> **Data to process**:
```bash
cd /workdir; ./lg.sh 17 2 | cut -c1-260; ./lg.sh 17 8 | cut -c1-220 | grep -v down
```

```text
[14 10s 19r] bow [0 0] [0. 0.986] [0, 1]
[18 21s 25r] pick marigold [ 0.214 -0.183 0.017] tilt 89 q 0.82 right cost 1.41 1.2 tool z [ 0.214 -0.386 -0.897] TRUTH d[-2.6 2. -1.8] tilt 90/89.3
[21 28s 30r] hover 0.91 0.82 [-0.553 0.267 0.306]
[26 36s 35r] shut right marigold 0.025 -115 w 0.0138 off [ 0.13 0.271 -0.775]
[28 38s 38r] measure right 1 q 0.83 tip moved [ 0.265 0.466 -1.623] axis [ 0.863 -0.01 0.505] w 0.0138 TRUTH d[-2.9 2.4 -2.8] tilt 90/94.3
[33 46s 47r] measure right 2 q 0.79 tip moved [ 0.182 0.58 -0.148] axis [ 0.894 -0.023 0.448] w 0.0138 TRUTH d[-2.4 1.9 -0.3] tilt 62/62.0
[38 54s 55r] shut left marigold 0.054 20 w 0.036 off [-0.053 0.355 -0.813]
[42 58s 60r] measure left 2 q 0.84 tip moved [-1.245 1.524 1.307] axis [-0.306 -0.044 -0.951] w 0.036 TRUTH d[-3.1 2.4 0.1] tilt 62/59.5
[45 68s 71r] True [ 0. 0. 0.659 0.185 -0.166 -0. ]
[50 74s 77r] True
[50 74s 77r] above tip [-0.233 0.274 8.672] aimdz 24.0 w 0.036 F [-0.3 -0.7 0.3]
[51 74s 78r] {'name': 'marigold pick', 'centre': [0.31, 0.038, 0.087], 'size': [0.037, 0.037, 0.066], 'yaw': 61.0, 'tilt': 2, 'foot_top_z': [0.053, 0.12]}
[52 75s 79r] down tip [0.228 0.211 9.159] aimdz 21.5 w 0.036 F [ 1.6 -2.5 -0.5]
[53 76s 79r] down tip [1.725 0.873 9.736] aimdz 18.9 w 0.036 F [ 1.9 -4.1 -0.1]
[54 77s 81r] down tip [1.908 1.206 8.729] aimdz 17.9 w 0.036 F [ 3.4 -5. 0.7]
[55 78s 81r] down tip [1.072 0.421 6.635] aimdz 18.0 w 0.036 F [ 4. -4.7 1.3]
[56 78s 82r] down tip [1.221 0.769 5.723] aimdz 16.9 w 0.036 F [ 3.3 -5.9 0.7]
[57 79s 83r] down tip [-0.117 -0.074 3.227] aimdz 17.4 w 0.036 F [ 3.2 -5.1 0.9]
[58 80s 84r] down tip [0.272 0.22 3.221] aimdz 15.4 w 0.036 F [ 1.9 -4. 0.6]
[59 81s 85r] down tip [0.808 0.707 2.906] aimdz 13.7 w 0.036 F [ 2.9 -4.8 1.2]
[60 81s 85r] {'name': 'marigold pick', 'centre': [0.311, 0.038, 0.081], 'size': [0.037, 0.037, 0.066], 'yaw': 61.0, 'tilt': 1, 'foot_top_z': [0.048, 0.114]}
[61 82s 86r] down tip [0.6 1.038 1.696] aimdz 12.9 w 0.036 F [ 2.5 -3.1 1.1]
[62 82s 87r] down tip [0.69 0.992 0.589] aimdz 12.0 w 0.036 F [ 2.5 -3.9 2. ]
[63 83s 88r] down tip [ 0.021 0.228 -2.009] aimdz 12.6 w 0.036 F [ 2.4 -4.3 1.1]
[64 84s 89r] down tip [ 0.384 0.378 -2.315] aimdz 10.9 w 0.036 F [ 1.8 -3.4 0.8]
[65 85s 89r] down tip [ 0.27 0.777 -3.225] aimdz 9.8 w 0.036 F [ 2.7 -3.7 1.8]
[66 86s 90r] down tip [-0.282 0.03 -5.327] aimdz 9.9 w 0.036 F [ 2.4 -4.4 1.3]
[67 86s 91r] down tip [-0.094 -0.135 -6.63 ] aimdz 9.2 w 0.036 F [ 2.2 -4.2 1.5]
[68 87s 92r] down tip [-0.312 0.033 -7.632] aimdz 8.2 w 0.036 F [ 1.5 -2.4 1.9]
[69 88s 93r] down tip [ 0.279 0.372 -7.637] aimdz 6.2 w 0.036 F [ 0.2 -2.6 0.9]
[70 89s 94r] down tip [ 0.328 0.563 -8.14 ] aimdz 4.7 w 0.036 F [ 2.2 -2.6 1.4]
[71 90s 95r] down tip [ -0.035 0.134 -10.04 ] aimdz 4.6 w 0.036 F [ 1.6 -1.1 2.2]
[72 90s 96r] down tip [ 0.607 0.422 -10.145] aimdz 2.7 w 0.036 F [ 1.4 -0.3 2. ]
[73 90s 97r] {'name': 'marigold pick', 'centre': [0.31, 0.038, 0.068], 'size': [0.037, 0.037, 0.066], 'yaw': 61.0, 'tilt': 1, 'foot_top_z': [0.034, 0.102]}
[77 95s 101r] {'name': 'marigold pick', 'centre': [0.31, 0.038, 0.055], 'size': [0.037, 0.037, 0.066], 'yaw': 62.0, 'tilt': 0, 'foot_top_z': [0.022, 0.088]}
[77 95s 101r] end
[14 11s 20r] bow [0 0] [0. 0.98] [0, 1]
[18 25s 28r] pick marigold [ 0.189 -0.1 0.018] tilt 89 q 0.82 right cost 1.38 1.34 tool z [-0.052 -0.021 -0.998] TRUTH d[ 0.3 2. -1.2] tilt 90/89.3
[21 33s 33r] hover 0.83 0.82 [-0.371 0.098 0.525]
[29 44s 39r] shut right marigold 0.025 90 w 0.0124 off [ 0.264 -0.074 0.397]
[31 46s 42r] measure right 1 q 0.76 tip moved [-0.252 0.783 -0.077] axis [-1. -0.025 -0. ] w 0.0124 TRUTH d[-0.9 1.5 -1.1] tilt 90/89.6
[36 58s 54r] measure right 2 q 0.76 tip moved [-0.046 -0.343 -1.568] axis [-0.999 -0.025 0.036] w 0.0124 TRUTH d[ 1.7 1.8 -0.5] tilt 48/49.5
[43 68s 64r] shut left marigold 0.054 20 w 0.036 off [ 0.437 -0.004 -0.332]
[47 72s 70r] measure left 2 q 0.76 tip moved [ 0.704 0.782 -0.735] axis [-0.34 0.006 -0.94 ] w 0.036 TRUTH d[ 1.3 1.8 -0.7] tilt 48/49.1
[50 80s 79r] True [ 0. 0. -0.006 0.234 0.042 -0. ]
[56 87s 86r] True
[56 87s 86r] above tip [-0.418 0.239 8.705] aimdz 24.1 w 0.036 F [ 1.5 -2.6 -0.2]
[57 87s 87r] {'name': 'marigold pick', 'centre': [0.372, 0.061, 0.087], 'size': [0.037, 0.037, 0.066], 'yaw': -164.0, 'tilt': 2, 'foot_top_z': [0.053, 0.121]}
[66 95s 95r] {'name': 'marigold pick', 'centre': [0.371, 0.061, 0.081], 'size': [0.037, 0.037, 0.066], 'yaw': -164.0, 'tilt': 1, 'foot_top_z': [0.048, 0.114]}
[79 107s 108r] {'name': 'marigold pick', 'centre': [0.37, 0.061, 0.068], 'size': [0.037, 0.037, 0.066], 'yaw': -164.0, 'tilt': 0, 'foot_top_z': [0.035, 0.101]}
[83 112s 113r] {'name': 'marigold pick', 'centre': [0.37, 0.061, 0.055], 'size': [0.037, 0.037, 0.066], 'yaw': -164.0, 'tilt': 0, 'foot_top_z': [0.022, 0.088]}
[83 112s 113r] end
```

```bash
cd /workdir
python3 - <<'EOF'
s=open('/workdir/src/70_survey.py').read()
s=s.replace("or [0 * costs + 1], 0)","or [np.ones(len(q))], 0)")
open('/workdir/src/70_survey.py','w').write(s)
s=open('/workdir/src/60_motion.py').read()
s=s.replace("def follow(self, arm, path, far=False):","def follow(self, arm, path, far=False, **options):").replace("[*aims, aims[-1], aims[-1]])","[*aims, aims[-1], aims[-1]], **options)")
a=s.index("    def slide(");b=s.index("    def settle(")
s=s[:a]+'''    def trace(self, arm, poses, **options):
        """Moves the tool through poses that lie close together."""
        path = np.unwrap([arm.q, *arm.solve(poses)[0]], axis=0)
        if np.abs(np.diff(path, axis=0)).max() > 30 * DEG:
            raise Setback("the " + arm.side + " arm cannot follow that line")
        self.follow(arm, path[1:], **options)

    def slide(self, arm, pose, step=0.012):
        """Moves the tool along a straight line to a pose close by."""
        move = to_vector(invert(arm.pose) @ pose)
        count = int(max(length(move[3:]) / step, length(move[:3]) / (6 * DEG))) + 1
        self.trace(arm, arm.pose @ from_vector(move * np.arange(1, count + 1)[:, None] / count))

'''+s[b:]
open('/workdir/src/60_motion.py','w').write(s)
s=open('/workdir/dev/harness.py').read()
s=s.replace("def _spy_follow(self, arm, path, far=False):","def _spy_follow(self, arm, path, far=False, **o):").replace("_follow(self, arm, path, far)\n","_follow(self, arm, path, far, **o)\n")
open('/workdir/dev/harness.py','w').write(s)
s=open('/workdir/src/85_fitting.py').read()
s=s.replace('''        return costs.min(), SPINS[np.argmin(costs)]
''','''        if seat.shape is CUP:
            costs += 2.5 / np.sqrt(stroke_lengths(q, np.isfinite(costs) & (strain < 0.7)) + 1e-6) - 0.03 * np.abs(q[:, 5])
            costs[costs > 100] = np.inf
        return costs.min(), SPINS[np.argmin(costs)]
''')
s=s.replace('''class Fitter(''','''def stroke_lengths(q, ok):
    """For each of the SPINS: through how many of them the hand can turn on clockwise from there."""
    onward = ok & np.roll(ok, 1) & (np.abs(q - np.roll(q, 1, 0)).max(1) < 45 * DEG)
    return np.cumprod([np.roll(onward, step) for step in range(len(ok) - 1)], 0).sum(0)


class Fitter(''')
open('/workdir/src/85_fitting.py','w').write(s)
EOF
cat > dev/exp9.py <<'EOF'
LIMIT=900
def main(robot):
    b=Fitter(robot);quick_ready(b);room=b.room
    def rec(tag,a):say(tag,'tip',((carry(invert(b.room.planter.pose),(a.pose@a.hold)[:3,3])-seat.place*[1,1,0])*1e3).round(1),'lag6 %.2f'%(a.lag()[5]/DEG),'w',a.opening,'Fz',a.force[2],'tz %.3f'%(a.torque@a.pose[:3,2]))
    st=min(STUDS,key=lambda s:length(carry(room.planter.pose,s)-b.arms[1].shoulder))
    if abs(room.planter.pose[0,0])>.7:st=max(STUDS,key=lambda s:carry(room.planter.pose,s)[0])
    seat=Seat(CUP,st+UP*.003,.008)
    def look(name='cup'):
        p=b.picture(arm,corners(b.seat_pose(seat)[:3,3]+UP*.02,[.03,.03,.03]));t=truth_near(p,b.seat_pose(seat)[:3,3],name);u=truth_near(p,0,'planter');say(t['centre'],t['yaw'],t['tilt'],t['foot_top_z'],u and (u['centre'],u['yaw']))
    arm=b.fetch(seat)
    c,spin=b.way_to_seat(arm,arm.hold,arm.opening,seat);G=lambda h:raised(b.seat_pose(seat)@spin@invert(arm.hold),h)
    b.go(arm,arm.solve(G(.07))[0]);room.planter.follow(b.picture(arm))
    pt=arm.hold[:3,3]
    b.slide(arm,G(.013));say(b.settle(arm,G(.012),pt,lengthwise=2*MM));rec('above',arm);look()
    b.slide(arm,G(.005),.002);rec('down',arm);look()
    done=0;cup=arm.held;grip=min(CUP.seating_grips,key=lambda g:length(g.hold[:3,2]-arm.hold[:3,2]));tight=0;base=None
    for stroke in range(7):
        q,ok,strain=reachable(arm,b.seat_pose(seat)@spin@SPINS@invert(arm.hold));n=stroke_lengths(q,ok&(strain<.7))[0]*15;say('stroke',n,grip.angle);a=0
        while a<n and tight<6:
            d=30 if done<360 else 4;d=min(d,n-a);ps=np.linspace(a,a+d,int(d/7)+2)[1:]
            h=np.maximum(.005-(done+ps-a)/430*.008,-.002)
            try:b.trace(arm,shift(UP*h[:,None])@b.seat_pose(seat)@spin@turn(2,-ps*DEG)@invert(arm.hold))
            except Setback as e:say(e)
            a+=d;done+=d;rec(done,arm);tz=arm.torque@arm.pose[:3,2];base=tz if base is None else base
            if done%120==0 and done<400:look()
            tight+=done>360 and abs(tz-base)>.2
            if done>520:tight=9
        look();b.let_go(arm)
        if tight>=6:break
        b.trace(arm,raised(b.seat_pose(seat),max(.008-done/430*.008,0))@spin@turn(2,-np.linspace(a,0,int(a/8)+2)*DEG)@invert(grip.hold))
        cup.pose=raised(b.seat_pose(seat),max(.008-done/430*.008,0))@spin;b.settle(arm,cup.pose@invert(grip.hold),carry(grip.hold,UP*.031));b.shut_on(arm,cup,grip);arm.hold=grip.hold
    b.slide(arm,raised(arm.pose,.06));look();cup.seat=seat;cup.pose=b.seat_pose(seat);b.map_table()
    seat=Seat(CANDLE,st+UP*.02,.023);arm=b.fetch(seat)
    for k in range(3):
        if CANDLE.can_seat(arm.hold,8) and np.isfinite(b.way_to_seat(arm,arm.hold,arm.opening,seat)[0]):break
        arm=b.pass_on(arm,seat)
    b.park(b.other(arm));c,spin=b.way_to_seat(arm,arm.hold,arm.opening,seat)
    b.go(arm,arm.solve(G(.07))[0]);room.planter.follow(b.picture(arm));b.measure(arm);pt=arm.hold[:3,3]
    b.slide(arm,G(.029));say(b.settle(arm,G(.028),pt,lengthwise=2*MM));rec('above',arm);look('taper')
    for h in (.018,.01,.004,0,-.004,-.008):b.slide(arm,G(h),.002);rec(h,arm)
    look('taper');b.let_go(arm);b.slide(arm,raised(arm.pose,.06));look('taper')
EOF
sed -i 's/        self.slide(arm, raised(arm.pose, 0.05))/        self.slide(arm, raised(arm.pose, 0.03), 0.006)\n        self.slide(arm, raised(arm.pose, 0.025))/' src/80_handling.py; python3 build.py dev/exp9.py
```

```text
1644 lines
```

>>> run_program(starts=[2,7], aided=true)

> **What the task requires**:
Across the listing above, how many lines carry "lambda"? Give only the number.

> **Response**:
4